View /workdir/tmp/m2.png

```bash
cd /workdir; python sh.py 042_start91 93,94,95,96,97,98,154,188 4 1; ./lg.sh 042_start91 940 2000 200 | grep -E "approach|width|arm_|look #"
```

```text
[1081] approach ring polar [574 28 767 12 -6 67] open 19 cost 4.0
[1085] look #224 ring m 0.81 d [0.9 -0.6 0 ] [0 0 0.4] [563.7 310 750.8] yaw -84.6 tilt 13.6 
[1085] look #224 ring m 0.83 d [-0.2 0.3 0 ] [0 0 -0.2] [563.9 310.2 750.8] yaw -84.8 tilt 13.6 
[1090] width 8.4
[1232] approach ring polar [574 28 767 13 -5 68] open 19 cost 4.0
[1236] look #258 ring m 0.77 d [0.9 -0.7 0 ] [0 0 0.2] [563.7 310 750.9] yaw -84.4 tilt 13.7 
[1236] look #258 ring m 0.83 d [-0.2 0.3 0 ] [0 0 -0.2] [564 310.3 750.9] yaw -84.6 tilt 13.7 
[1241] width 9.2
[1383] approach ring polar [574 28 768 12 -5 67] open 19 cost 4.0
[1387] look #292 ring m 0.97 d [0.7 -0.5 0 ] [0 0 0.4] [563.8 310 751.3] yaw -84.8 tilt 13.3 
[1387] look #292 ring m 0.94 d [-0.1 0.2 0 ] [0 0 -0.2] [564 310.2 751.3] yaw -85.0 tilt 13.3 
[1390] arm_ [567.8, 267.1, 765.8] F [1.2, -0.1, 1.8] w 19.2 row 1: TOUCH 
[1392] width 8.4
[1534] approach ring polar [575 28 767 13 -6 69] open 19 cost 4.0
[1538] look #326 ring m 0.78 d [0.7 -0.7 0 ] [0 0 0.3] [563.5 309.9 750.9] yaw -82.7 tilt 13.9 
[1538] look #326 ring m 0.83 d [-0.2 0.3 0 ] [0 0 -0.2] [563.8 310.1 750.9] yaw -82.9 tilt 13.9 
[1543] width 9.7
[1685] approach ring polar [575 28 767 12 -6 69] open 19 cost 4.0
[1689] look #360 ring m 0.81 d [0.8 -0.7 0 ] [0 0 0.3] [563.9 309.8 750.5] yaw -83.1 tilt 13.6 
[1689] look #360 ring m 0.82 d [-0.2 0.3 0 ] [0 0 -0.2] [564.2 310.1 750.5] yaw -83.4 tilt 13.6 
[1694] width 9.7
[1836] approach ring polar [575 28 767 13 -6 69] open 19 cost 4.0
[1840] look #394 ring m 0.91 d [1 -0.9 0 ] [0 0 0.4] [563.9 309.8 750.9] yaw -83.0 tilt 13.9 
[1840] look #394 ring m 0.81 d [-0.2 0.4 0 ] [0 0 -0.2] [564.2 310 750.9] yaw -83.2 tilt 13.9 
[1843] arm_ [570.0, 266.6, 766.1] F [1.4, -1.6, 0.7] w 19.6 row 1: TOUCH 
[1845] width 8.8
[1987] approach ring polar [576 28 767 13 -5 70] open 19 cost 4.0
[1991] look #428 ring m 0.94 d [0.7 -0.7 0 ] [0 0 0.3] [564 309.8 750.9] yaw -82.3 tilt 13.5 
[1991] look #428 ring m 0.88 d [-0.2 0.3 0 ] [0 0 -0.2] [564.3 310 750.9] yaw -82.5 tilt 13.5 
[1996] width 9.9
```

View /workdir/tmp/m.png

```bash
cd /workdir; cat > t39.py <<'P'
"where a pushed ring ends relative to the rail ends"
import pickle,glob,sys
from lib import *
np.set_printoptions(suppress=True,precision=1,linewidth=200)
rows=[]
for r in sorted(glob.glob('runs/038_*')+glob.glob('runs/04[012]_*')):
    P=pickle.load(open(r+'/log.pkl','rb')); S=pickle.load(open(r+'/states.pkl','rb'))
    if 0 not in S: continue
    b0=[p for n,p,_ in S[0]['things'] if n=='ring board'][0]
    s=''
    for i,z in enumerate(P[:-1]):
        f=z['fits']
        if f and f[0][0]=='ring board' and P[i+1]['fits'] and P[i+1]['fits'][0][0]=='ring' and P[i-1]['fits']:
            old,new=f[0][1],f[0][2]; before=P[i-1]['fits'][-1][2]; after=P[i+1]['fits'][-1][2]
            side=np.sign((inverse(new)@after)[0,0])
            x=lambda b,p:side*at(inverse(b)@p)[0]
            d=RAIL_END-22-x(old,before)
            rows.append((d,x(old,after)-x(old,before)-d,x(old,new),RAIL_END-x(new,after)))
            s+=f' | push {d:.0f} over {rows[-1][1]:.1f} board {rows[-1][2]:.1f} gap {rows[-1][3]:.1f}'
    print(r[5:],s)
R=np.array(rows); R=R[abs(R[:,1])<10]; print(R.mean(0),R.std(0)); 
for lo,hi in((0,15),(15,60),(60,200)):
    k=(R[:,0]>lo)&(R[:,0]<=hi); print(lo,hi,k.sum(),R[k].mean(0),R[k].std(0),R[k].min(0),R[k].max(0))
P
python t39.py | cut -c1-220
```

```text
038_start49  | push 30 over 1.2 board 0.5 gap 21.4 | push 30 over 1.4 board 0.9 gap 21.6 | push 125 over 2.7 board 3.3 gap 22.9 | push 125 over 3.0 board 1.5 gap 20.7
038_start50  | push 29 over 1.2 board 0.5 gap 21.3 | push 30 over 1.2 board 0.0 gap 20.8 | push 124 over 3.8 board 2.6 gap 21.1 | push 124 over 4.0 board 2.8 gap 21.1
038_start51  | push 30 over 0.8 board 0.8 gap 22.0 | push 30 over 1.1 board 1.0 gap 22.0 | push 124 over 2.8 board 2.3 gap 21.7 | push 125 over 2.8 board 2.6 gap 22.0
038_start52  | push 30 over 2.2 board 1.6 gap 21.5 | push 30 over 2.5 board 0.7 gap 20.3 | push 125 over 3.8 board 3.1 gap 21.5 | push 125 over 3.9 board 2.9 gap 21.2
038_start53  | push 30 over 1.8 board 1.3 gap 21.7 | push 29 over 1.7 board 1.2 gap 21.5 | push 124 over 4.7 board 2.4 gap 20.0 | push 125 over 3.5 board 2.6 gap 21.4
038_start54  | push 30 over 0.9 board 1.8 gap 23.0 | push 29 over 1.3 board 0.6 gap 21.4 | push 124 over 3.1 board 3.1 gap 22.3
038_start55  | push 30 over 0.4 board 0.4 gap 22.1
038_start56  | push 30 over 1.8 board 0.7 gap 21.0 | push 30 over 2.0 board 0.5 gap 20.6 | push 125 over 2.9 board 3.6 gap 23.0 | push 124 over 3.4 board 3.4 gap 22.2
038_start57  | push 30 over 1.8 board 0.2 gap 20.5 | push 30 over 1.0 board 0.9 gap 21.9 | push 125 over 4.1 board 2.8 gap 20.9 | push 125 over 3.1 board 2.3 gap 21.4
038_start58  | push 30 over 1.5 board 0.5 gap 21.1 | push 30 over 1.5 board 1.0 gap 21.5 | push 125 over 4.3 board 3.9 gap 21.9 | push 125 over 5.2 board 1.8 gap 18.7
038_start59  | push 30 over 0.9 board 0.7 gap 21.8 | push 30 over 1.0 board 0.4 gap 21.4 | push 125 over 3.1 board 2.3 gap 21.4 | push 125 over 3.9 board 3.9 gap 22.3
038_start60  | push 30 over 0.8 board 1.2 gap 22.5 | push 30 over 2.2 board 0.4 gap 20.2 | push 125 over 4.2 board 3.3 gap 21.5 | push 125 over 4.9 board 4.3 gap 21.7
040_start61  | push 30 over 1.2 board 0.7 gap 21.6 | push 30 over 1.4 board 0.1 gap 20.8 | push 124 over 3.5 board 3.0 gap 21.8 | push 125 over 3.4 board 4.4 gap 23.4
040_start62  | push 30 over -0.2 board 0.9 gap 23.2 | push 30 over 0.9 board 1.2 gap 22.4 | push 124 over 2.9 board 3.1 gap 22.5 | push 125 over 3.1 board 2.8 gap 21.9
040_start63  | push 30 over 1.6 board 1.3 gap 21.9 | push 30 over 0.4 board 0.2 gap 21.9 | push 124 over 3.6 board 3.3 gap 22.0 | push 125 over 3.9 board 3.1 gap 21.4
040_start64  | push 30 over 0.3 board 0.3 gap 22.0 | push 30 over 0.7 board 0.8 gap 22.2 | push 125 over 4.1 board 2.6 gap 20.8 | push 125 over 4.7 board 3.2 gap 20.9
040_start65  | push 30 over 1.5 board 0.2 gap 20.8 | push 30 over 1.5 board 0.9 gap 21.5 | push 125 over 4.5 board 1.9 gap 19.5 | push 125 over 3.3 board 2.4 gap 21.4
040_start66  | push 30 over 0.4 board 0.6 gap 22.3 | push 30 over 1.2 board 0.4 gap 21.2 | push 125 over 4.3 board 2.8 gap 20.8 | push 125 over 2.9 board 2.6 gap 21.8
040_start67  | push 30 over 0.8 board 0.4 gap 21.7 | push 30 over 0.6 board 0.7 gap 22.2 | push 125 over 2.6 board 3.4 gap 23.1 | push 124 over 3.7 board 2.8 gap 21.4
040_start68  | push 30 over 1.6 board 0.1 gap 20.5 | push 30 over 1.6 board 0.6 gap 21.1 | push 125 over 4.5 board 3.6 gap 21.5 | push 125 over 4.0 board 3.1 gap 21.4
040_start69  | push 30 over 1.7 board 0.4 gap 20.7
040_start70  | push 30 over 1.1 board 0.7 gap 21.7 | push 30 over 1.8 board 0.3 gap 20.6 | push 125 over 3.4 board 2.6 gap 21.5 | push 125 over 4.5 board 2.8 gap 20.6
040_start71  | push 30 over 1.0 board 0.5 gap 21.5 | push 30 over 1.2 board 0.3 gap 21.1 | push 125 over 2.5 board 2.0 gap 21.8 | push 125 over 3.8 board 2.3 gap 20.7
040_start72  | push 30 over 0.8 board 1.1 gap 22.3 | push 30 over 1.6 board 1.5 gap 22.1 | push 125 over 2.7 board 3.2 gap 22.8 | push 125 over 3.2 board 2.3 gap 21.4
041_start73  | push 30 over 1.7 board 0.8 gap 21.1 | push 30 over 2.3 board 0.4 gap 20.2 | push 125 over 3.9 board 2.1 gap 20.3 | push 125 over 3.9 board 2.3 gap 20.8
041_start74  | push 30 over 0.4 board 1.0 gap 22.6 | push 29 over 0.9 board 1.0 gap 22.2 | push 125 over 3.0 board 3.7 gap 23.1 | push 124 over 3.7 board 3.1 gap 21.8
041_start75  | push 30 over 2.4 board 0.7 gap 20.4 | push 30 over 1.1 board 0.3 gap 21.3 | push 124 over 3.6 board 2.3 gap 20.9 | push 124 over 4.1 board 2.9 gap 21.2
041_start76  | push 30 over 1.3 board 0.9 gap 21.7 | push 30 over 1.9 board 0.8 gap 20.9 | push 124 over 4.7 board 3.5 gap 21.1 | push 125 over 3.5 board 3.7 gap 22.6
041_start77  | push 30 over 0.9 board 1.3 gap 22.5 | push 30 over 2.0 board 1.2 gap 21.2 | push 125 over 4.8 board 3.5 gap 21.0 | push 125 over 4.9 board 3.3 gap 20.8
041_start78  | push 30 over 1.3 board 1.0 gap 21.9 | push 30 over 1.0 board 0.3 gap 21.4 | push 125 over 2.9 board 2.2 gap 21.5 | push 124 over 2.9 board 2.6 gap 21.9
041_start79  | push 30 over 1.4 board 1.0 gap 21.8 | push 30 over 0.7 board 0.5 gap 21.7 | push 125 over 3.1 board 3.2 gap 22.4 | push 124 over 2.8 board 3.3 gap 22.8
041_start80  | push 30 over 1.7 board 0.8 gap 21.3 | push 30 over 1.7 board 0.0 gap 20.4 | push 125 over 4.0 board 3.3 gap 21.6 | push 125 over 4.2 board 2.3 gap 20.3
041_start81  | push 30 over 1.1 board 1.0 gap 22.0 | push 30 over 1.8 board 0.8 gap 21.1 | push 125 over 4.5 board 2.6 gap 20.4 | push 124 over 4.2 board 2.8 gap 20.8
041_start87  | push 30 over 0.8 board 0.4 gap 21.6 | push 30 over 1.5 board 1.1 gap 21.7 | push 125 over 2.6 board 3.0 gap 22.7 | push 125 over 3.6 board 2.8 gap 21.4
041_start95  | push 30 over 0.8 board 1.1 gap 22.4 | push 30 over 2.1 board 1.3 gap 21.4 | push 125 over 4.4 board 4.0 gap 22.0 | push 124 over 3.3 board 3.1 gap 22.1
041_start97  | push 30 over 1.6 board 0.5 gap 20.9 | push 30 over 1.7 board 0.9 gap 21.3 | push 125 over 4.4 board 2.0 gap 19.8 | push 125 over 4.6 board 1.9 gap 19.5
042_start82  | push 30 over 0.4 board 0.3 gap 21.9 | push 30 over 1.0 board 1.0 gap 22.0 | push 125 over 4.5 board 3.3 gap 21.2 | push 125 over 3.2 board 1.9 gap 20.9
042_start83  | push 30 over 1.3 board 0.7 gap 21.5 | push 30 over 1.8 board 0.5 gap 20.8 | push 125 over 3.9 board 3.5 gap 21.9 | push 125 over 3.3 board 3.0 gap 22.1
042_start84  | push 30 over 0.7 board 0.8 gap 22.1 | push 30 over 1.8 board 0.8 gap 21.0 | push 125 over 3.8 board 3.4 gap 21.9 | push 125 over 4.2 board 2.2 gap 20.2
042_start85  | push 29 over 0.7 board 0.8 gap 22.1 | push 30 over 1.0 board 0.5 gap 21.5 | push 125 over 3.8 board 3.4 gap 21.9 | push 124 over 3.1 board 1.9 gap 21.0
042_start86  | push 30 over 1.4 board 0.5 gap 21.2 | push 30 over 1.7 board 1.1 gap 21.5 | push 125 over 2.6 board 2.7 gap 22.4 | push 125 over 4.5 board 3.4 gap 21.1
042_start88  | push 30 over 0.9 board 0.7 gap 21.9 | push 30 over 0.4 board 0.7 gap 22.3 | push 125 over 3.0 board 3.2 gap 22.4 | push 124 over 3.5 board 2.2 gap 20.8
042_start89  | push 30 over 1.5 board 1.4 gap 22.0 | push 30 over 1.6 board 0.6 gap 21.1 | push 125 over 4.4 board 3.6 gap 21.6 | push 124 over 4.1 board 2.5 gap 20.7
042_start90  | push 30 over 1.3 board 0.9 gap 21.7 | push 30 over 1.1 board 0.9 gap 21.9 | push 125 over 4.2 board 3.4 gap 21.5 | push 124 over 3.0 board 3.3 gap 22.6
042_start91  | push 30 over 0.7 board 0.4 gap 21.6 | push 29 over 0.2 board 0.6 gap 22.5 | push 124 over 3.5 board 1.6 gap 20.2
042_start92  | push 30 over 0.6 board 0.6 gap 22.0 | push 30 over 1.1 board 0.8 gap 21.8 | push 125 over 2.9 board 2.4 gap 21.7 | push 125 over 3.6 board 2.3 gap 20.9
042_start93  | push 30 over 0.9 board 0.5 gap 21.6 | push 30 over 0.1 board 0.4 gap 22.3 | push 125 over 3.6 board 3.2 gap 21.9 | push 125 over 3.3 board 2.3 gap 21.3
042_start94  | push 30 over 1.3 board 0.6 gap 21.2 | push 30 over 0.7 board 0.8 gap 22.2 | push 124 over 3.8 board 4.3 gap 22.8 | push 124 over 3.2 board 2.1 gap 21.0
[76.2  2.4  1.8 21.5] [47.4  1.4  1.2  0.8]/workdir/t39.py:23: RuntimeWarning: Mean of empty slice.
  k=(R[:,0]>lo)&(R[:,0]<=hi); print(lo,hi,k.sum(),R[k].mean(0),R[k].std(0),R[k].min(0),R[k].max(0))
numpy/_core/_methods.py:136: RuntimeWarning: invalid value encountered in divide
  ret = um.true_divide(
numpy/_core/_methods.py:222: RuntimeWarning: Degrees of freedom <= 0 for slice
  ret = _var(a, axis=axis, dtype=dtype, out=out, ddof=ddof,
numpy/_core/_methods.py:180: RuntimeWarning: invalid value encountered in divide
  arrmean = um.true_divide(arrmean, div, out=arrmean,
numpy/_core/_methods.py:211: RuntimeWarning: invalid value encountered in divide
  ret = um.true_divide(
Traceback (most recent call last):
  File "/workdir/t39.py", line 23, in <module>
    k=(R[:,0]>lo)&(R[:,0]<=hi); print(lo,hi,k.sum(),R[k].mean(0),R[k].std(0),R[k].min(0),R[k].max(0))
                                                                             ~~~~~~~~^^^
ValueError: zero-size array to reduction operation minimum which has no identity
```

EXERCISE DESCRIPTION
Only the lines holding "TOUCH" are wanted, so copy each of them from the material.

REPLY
[1390] arm_ [567.8, 267.1, 765.8] F [1.2, -0.1, 1.8] w 19.2 row 1: TOUCH 
[1843] arm_ [570.0, 266.6, 766.1] F [1.4, -1.6, 0.7] w 19.6 row 1: TOUCH 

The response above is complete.